In principle yes, but only with safeguards in place: you need a legal basis, usually a data processing agreement under Art. 28 GDPR, a review of the data transfer to the USA, and clear internal rules on which data may be entered. Without these steps, the use is vulnerable from a data protection perspective.
What does the AI training obligation under Art. 4 EU AI Act mean?
Art. 4 EU AI Act obliges providers and deployers of AI systems to ensure a sufficient level of AI literacy among their staff. This obligation has applied since 02 Feb 2025 without any transition period. Companies should carry out and document training in order to demonstrate competence in the event of an audit.
What is shadow AI?
Shadow AI refers to the use of AI tools by staff without the knowledge or approval of the company, for example private ChatGPT access for work tasks. The risk: uncontrolled outflow of customer or business data and breaches of the GDPR and AI Act. Clear policies and training are the most important countermeasure.
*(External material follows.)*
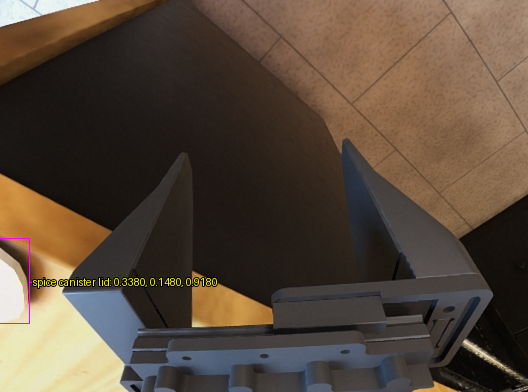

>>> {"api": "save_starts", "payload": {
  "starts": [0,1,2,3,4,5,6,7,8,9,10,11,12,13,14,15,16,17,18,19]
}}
Do I need a data protection impact assessment for my AI project?
Often yes. A DPIA under Art. 35 GDPR is required when the processing is likely to result in a high risk to the individuals concerned, which is the case for many AI applications involving personal data. The AI compliance check gives an initial indication of whether your project is affected.
What happens after completing the check?
You leave your email address, and Karl Pusch evaluates your answers personally. You receive the assessment, with pointers to your biggest weak spots, within 48 hours. The check is a professional orientation and does not replace a legal review.